Dirk Bogarde makes a devilishly vile, eyebrow-arching villain in “Cast a Dark Shadow,” a tasty tale in that most British of genres, the murder mystery.
Not that there’s much “mystery” to who our murderer is. But as dastardly as Mr. Marry and Murder for Money Edward “Teddy” Bare is, we’re riveted by who and what will be his undoing.
It’s based on an early ’50s play by the actress turned playwright and screenwriter Janet Green, whose later work included the BAFTA-nominated “social issue” dramas “Sapphire” and “Victim,” and the script for John Ford’s final film, “7 Women.”
Star Dirk Bogarde launched his career on British film by playing a sort of John Mills evil twin, with villainous turns in “The Blue Lamp”and “Cast a Dark Shadow,” playing criminals, Nazis (in “Ill Met by Moonlight” and “The Night Porter”) balanced against the wildly popular British “Doctor in the House” comedies.
In this 1955 thriller by future Bond director Lewis Gilbert, Bogarde’s Teddy Bare is married to wealthy, much-older Monica (Mona Washbourne), whom he calls “Moni,” which sounds suspiciously like “money.”
She keeps him in style in a big house with beach trips and his own Sunbeam roadster.
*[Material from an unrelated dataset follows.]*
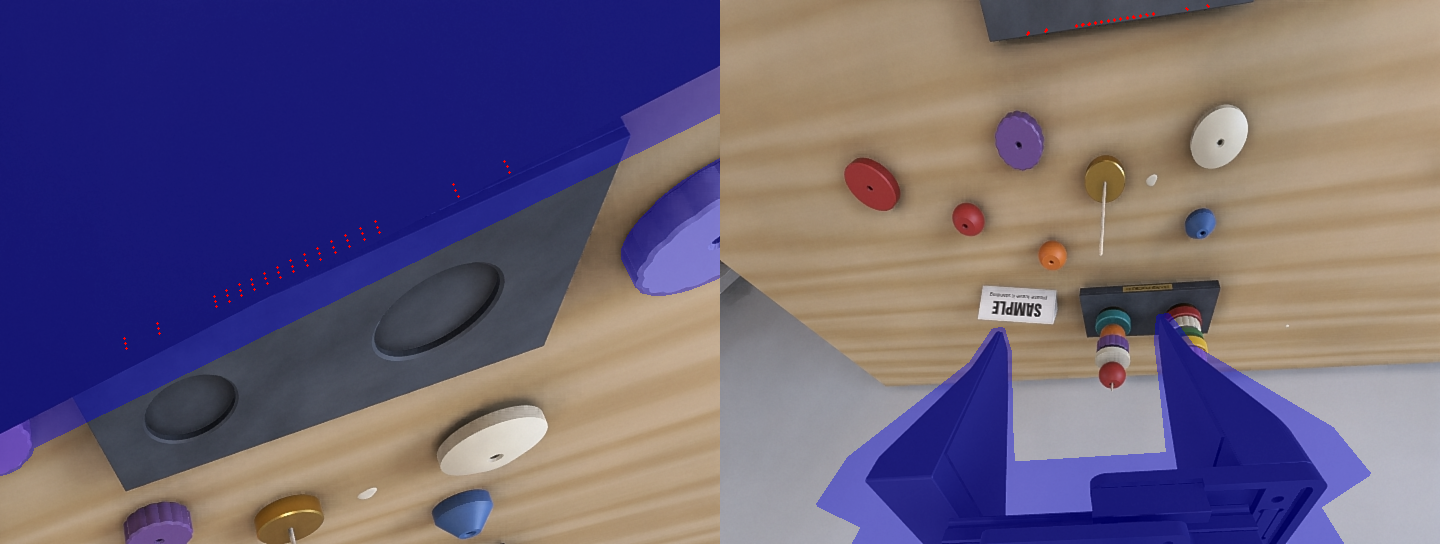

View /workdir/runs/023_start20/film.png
And he reassures her with professions of love.
“I wouldn’t trade you for fifty younger ones!”
As monied Moni takes such expressions of affection seriously, she simply must make-over her will. Who needs that estranged sister in Jamaica? The house and that family money should all go to her beloved, the young man who takes her on “magic carpet rides” — which aren’t what you think. That’s him showing her the picture book of all the exotic places they’ll go.
“Bermuda!”
But the arch of the man’s eyebrow and his repeated offers of wine and stronger spirits tip us off. And before you can say “Coroner’s Court,” he’s gotten her drunk, built an alibi and staged an “accident” that takes her life.
Her “simple” housekeeper, Emmie (Kathleen Harrison) backs up Teddy’s tale. And her reward is him tricking her out of her inheritance from Moni, convincing her to continue working for free.
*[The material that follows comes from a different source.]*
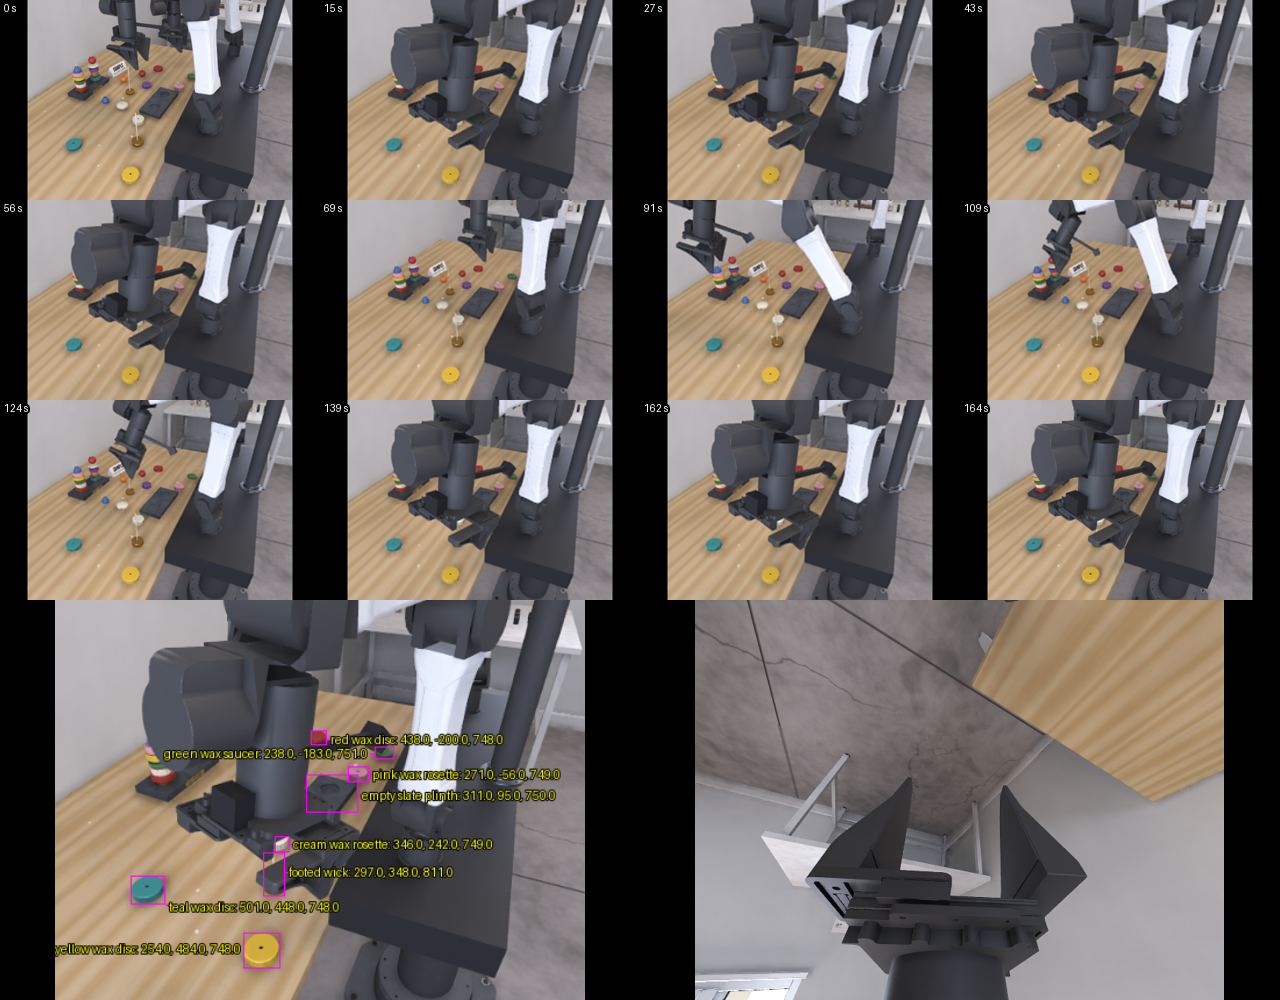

Teddy, who tried to talk Moni out of writing a will, which was to be signed the next day, finds himself outsmarting himself. He’s a cash-poor surviving spouse. He gets the house (he used to work in real estate). That estranged sister, Moni’s “family,” gets all the money.
Teddy must scheme his way into finding the cash to get to Jamaica to see what can be done without about that sister, or simply borrow bucks to head back to Brighton to seduce another wealther older woman.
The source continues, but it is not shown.